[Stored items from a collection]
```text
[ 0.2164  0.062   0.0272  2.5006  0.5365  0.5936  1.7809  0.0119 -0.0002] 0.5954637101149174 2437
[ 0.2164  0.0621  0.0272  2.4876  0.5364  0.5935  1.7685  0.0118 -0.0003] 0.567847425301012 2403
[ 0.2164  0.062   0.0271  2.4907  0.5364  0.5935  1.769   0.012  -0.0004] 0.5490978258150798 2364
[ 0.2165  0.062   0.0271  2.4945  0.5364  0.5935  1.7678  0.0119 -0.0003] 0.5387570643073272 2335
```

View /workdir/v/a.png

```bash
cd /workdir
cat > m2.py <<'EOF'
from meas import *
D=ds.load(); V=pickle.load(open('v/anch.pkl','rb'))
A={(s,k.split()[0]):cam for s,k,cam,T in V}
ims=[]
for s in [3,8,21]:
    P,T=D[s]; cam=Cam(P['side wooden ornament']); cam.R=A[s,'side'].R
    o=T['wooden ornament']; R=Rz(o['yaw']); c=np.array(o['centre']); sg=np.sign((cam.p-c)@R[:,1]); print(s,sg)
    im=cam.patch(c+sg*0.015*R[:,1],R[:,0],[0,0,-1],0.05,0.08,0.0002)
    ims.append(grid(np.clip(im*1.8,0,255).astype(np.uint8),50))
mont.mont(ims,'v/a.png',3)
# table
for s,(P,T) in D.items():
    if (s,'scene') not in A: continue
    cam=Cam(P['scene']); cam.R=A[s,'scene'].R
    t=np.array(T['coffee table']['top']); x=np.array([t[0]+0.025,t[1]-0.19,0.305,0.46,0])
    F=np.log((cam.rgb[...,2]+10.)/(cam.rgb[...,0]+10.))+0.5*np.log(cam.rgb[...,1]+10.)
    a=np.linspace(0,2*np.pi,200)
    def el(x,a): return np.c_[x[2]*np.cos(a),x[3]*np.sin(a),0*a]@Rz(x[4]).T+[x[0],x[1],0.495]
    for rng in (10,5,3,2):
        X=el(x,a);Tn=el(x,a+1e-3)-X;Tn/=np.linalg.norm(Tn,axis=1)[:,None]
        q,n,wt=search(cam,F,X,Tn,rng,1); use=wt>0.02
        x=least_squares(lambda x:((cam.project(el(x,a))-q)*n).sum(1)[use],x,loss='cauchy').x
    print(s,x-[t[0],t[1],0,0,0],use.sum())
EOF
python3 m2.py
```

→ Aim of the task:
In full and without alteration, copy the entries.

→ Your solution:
```text
[ 0.2164  0.062   0.0272  2.5006  0.5365  0.5936  1.7809  0.0119 -0.0002] 0.5954637101149174 2437
[ 0.2164  0.0621  0.0272  2.4876  0.5364  0.5935  1.7685  0.0118 -0.0003] 0.567847425301012 2403
[ 0.2164  0.062   0.0271  2.4907  0.5364  0.5935  1.769   0.012  -0.0004] 0.5490978258150798 2364
[ 0.2165  0.062   0.0271  2.4945  0.5364  0.5935  1.7678  0.0119 -0.0003] 0.5387570643073272 2335
```

View /workdir/v/a.png

```bash
cd /workdir
cat > m2.py <<'EOF'
from meas import *
D=ds.load(); V=pickle.load(open('v/anch.pkl','rb'))
A={(s,k.split()[0]):cam for s,k,cam,T in V}
ims=[]
for s in [3,8,21]:
    P,T=D[s]; cam=Cam(P['side wooden ornament']); cam.R=A[s,'side'].R
    o=T['wooden ornament']; R=Rz(o['yaw']); c=np.array(o['centre']); sg=np.sign((cam.p-c)@R[:,1]); print(s,sg)
    im=cam.patch(c+sg*0.015*R[:,1],R[:,0],[0,0,-1],0.05,0.08,0.0002)
    ims.append(grid(np.clip(im*1.8,0,255).astype(np.uint8),50))
mont.mont(ims,'v/a.png',3)
# table
for s,(P,T) in D.items():
    if (s,'scene') not in A: continue
    cam=Cam(P['scene']); cam.R=A[s,'scene'].R
    t=np.array(T['coffee table']['top']); x=np.array([t[0]+0.025,t[1]-0.19,0.305,0.46,0])
    F=np.log((cam.rgb[...,2]+10.)/(cam.rgb[...,0]+10.))+0.5*np.log(cam.rgb[...,1]+10.)
    a=np.linspace(0,2*np.pi,200)
    def el(x,a): return np.c_[x[2]*np.cos(a),x[3]*np.sin(a),0*a]@Rz(x[4]).T+[x[0],x[1],0.495]
    for rng in (10,5,3,2):
        X=el(x,a);Tn=el(x,a+1e-3)-X;Tn/=np.linalg.norm(Tn,axis=1)[:,None]
        q,n,wt=search(cam,F,X,Tn,rng,1); use=wt>0.02
        x=least_squares(lambda x:((cam.project(el(x,a))-q)*n).sum(1)[use],x,loss='cauchy').x
    print(s,x-[t[0],t[1],0,0,0],use.sum())
EOF
python3 m2.py
```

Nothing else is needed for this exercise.